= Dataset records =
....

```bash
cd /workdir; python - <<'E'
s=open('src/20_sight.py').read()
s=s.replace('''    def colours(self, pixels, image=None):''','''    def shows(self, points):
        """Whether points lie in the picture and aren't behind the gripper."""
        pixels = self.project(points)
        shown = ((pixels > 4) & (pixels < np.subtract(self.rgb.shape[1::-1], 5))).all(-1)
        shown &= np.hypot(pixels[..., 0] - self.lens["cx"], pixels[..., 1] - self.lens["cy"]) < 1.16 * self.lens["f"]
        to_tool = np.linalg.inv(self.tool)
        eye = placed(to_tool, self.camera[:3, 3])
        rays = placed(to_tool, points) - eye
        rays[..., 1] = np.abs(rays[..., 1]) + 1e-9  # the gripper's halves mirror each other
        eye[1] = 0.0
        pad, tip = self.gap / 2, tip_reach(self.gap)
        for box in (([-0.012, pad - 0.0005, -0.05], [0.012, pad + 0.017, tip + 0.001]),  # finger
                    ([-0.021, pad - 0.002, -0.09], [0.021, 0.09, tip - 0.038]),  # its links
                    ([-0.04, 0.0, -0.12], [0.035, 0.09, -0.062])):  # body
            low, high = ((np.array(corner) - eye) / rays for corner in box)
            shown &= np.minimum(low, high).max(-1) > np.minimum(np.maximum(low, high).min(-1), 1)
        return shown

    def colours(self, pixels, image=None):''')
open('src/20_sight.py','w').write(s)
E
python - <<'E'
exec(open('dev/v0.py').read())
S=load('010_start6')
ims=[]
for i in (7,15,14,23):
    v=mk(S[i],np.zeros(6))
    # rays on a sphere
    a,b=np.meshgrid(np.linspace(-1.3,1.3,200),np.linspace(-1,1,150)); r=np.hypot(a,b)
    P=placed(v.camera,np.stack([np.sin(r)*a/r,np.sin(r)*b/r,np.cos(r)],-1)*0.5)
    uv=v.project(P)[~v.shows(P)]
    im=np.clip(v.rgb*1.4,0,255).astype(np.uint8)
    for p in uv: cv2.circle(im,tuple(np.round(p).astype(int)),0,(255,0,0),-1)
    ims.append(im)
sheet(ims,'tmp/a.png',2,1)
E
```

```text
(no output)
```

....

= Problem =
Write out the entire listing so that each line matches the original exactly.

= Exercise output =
```bash
cd /workdir; python - <<'E'
s=open('src/20_sight.py').read()
s=s.replace('''    def colours(self, pixels, image=None):''','''    def shows(self, points):
        """Whether points lie in the picture and aren't behind the gripper."""
        pixels = self.project(points)
        shown = ((pixels > 4) & (pixels < np.subtract(self.rgb.shape[1::-1], 5))).all(-1)
        shown &= np.hypot(pixels[..., 0] - self.lens["cx"], pixels[..., 1] - self.lens["cy"]) < 1.16 * self.lens["f"]
        to_tool = np.linalg.inv(self.tool)
        eye = placed(to_tool, self.camera[:3, 3])
        rays = placed(to_tool, points) - eye
        rays[..., 1] = np.abs(rays[..., 1]) + 1e-9  # the gripper's halves mirror each other
        eye[1] = 0.0
        pad, tip = self.gap / 2, tip_reach(self.gap)
        for box in (([-0.012, pad - 0.0005, -0.05], [0.012, pad + 0.017, tip + 0.001]),  # finger
                    ([-0.021, pad - 0.002, -0.09], [0.021, 0.09, tip - 0.038]),  # its links
                    ([-0.04, 0.0, -0.12], [0.035, 0.09, -0.062])):  # body
            low, high = ((np.array(corner) - eye) / rays for corner in box)
            shown &= np.minimum(low, high).max(-1) > np.minimum(np.maximum(low, high).min(-1), 1)
        return shown

    def colours(self, pixels, image=None):''')
open('src/20_sight.py','w').write(s)
E
python - <<'E'
exec(open('dev/v0.py').read())
S=load('010_start6')
ims=[]
for i in (7,15,14,23):
    v=mk(S[i],np.zeros(6))
    # rays on a sphere
    a,b=np.meshgrid(np.linspace(-1.3,1.3,200),np.linspace(-1,1,150)); r=np.hypot(a,b)
    P=placed(v.camera,np.stack([np.sin(r)*a/r,np.sin(r)*b/r,np.cos(r)],-1)*0.5)
    uv=v.project(P)[~v.shows(P)]
    im=np.clip(v.rgb*1.4,0,255).astype(np.uint8)
    for p in uv: cv2.circle(im,tuple(np.round(p).astype(int)),0,(255,0,0),-1)
    ims.append(im)
sheet(ims,'tmp/a.png',2,1)
E
```

```text
(no output)
```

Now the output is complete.